2014 Fiscal Year Annual Research Report
HER受容体と下流シグナル伝達系異常に基づく胃癌の治療効果予測マーカー探索
Project/Area Number |
24591940
|
Research Institution | Kyoto University |
Principal Investigator |
岡部 寛 京都大学, 医学(系)研究科(研究院), その他 (10335250)
|
Co-Investigator(Kenkyū-buntansha) |
小濱 和貴 京都大学, 医学(系)研究科(研究院), その他 (50322649)
|
Project Period (FY) |
2012-04-01 – 2015-03-31
|
Keywords | 胃癌 / トラスツズマブ |
Outline of Annual Research Achievements |
【方法】当院で切除手術を受けた胃食道腺癌患者の切除標本または、生検標本を用いて、免疫組織染色によりHER2およびPTENの発現を評価した。
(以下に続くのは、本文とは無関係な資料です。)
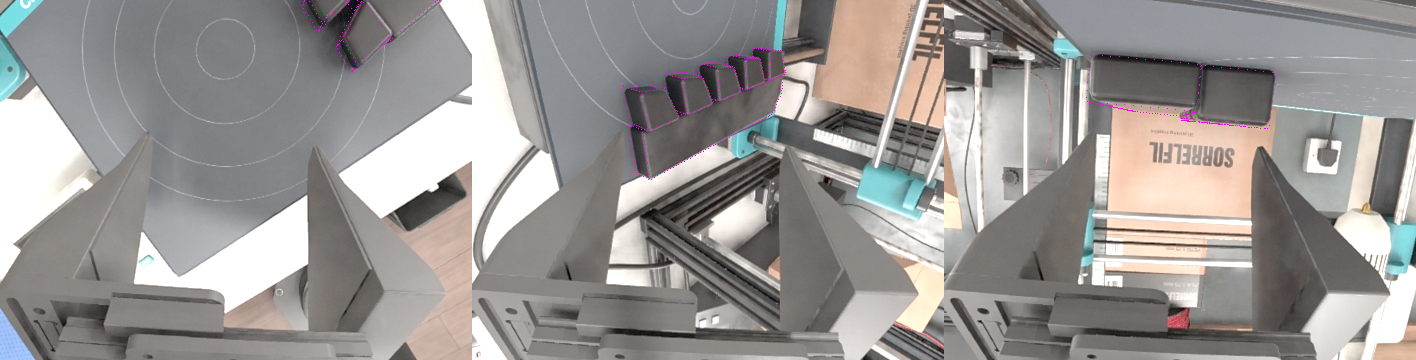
In vitroの実験では、胃食道腺癌の細胞株を用いて、HER2やPTENの発現をウェスタンブロットで行い、細胞増殖試験によりトラスツズマブの感受性を調べた。また、フローサイトメトリーにより、トラスツズマブが細胞周期に及ぼす影響の評価も行った。siRNAを用いてPTENをノックダウンし、PTEN欠失とトラスツズマブ耐性の関係を評価した。 【結果】胃食道腺癌の切除標本において、HER2強発現の患者28人の内、9人(32.1%)でPTEN欠失を認めた。HER2陰性の患者236人中53人(22.5%)と比べると、有意差はないもののHER2強発現患者の群でPTENを欠失している傾向が高かった。トラスツズマブに感受性を示した2細胞株において、トラスツズマブによるHER2下流シグナルの低下と細胞周期のG1期での休止が見られた。PTENのノックダウンにより、トラスツズマブに対する感受性は著明に低下し、増殖抑制効果が見られなくなり、トラスツズマブに対する耐性を示した。実臨床でトラスツズマブを投与した胃食道腺癌患者25人の内5人にPTEN欠失が見られ、いずれの患者でもトラスツズマブに対して限られた効果しか得られなかった。 【結論】PTEN欠失はHER2強発現の胃食道腺癌患者で多い傾向にあった。PTEN欠失は、HER2強発現の胃食道腺癌患者でトラスツズマブに対する感受性が低い患者さんを選択するバイオマーカーになり得る。